Coal faces dire future

By Wisdom Mumera

Demand for coal which is the foremost fossil fuel used in industrial production is set to decline as companies opt for cheaper renewable energy according to the Blomberg New Energy Finance (BNEF).

The report predicts a bright long term future for renewables and inversely a bleak future for coal which has driven industrialisation for years.

“Sluggish demand, cheap renewables and coal-gas fuel switching slash coal use by 87% in Europe and 45% in the U.S. (United States), by 2040, while coal generation continues to grow in China but reaches peak in 2026”.

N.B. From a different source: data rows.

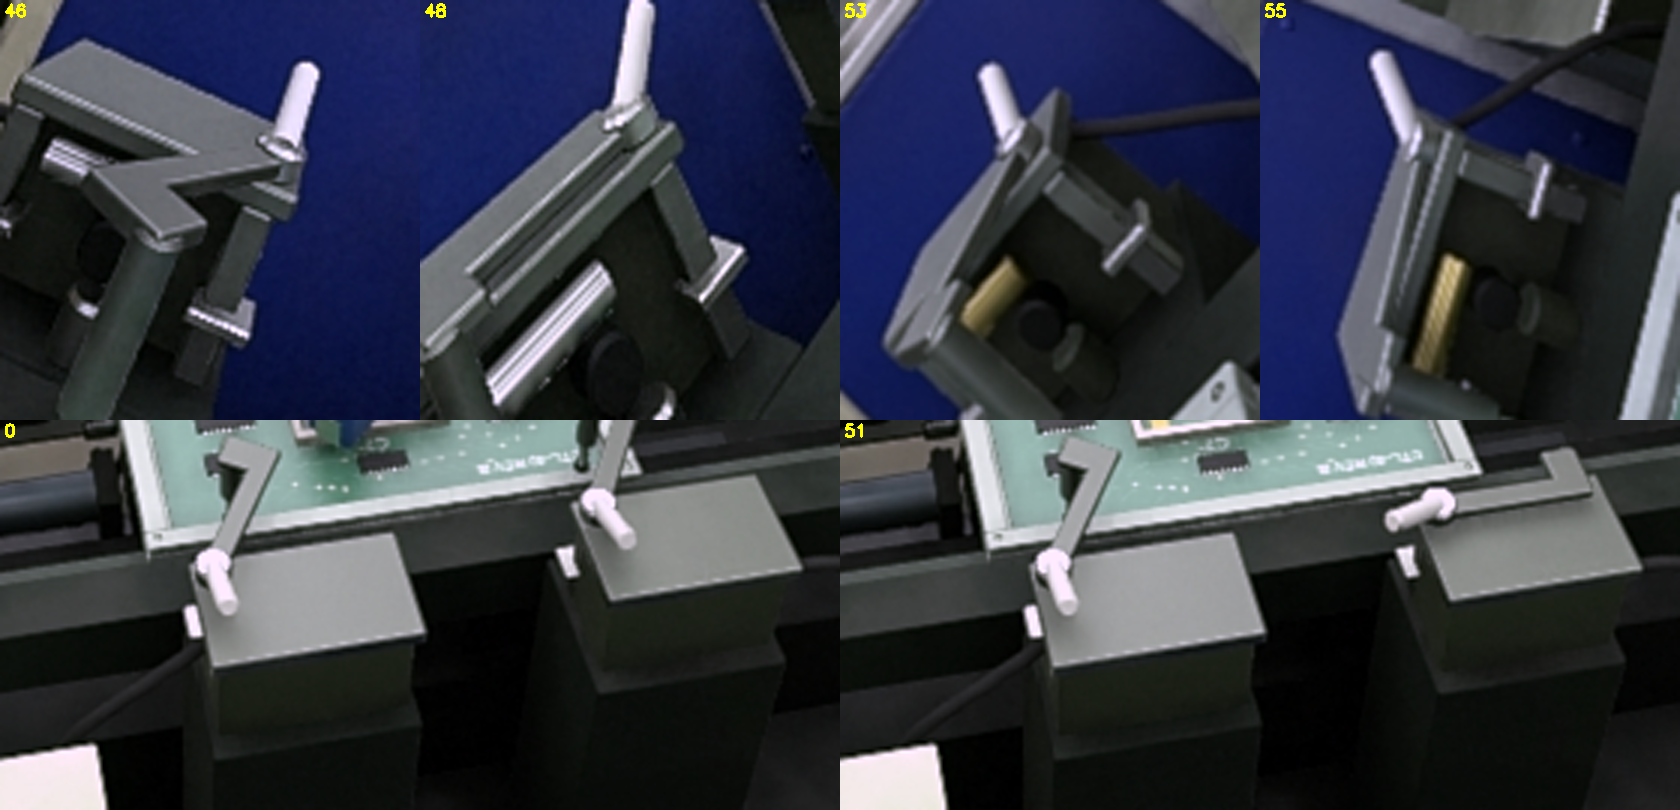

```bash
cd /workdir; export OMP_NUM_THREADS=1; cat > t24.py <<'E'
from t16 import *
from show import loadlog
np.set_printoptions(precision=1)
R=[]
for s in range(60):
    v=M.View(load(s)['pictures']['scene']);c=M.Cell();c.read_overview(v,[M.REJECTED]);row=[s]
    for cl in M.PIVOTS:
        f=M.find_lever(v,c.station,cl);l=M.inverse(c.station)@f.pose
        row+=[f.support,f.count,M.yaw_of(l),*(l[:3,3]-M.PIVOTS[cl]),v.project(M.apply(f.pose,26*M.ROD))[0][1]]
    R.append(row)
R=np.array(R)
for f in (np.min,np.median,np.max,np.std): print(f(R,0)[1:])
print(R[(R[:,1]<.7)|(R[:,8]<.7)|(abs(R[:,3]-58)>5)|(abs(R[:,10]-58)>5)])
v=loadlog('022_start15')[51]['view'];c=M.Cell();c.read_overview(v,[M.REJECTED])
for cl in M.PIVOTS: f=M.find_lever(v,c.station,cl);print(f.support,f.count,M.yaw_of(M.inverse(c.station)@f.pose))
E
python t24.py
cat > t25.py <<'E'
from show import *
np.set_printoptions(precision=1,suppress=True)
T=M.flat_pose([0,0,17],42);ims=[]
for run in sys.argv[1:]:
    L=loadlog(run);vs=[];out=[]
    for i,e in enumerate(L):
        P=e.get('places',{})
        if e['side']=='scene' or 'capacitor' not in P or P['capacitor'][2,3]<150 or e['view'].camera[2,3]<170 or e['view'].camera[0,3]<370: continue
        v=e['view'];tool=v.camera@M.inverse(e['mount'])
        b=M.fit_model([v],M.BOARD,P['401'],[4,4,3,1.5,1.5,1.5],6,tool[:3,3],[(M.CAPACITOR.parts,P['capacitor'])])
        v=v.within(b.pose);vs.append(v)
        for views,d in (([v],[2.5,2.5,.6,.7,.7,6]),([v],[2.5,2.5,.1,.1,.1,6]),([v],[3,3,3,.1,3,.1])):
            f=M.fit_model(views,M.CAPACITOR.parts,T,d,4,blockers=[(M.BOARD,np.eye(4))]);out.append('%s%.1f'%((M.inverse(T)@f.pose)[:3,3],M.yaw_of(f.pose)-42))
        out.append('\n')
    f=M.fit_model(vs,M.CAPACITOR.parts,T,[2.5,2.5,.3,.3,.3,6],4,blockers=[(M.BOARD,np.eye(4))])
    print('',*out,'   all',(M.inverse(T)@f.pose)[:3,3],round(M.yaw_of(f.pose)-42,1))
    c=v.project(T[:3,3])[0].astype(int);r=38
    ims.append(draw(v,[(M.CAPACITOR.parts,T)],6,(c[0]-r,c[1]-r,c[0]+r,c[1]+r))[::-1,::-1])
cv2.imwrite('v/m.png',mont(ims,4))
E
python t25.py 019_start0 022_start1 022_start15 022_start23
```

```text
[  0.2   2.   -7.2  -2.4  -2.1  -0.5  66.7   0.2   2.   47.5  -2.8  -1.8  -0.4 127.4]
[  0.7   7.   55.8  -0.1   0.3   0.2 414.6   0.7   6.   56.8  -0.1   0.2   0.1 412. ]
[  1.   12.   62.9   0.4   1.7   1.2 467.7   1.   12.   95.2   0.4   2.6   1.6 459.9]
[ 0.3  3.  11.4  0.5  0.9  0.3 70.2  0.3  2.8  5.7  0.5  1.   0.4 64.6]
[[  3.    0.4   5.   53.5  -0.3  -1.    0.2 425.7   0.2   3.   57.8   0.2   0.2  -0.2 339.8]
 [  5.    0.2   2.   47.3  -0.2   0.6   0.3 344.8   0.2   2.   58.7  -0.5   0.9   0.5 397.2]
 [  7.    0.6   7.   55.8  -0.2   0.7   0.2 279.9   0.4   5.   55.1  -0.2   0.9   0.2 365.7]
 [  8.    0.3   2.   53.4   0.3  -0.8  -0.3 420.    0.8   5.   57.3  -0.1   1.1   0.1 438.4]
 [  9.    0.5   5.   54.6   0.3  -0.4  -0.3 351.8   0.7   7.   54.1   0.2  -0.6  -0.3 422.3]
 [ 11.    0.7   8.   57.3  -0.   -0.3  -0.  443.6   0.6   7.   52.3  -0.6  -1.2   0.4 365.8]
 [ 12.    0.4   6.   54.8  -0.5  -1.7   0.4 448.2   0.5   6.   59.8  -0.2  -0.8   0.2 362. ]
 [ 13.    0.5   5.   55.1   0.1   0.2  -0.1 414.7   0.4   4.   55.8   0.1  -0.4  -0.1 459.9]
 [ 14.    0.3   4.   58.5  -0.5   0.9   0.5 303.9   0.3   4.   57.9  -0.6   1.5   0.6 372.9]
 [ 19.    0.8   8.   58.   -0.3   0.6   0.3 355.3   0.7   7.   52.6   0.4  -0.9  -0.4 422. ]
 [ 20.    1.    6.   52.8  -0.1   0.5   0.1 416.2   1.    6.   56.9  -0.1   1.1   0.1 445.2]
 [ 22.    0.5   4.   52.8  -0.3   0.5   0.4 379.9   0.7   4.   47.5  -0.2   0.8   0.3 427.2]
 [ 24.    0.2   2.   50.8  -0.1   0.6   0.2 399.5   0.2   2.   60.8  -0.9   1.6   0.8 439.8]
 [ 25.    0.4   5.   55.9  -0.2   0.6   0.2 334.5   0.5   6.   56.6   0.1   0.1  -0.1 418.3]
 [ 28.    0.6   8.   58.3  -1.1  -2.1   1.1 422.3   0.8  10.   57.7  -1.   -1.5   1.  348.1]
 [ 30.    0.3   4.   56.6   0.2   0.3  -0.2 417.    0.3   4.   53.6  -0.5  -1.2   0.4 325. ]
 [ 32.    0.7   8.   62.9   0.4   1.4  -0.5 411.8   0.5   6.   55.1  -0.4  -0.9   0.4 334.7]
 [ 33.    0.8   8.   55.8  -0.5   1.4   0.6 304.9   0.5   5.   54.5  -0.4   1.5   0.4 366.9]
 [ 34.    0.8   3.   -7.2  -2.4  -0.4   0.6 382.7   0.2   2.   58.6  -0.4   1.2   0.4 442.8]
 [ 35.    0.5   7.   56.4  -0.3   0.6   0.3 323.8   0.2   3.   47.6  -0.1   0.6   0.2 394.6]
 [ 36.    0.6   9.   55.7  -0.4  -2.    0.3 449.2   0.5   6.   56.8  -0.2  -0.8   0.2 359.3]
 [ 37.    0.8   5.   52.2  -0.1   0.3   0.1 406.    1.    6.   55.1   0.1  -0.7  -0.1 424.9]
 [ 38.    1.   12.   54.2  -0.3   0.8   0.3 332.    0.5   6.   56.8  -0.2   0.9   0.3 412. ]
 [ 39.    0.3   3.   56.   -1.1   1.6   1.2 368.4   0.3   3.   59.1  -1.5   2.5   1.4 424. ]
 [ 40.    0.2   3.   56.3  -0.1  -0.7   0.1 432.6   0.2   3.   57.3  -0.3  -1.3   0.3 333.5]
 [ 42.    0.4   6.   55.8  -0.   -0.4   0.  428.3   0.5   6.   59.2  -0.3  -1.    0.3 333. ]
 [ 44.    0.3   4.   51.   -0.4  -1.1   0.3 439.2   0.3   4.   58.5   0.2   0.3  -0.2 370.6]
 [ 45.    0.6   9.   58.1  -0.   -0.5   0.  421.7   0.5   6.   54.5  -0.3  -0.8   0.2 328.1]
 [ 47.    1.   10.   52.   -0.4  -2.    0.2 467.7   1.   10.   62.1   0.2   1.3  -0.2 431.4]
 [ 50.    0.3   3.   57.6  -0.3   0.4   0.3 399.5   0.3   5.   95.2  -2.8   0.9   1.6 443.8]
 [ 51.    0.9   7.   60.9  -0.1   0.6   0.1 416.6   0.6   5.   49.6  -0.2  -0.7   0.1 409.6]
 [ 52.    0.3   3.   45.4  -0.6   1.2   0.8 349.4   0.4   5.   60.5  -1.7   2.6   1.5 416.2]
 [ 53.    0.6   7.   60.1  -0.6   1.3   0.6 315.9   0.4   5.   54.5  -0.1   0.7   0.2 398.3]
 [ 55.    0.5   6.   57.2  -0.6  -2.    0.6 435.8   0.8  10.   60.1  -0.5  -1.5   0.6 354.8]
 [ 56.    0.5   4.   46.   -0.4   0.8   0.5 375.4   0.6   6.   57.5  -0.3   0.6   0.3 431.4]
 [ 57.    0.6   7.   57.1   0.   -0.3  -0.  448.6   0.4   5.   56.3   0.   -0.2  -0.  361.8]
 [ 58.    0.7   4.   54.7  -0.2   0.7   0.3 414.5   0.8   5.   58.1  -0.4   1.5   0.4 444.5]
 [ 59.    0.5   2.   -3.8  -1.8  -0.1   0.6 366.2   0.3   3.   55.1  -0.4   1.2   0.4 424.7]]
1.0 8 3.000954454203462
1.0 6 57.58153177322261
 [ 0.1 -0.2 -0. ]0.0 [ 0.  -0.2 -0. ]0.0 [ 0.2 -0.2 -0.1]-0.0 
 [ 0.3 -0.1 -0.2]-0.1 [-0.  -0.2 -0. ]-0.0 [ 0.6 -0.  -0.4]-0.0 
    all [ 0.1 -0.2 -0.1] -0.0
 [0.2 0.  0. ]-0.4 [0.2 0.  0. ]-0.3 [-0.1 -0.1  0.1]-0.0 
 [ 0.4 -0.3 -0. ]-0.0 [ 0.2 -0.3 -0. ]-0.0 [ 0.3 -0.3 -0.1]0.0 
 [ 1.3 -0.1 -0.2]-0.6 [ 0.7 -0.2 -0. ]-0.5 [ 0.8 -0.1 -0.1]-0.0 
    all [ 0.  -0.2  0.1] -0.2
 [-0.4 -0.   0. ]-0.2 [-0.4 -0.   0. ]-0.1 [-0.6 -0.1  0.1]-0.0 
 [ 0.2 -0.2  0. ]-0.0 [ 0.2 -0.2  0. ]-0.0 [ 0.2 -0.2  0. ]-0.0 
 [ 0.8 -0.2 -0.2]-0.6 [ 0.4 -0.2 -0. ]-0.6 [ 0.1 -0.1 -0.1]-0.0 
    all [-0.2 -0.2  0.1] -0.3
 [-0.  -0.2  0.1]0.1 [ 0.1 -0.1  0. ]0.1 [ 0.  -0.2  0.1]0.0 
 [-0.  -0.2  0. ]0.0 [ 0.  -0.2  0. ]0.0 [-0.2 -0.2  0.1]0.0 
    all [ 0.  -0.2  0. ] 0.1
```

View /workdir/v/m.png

“A mere 18% of planned new coal power plants will ever get built. That means 369GW of projects stand to be cancelled,” it says.

This year’s forecast from BNEF sees solar energy costs dropping a further 66% by 2040 and onshore wind by 47%, with renewables undercutting the majority of existing fossil power stations by 2030.

In the resultant gap created by decline in coal production, renewable energy sources such as solar and wind will take up almost three quarters of a $10.2 trillion predicted to be the global  investment in power generating technology up to 2040.

In Zimbabwe, coal output which is integral to energy industry, recorded a significant decline in 2016 with production at 2,7 million tonnes representing a 38 percent decline from 4,3 million tonnes in 2015, according to the Chamber of Mines of Zimbabwe.

Whereas around the globe the slump has been due to shifts towards renewable, in Zimbabwe this has been blamed on working capital constraints, increased production costs and a general decline in global commodity prices.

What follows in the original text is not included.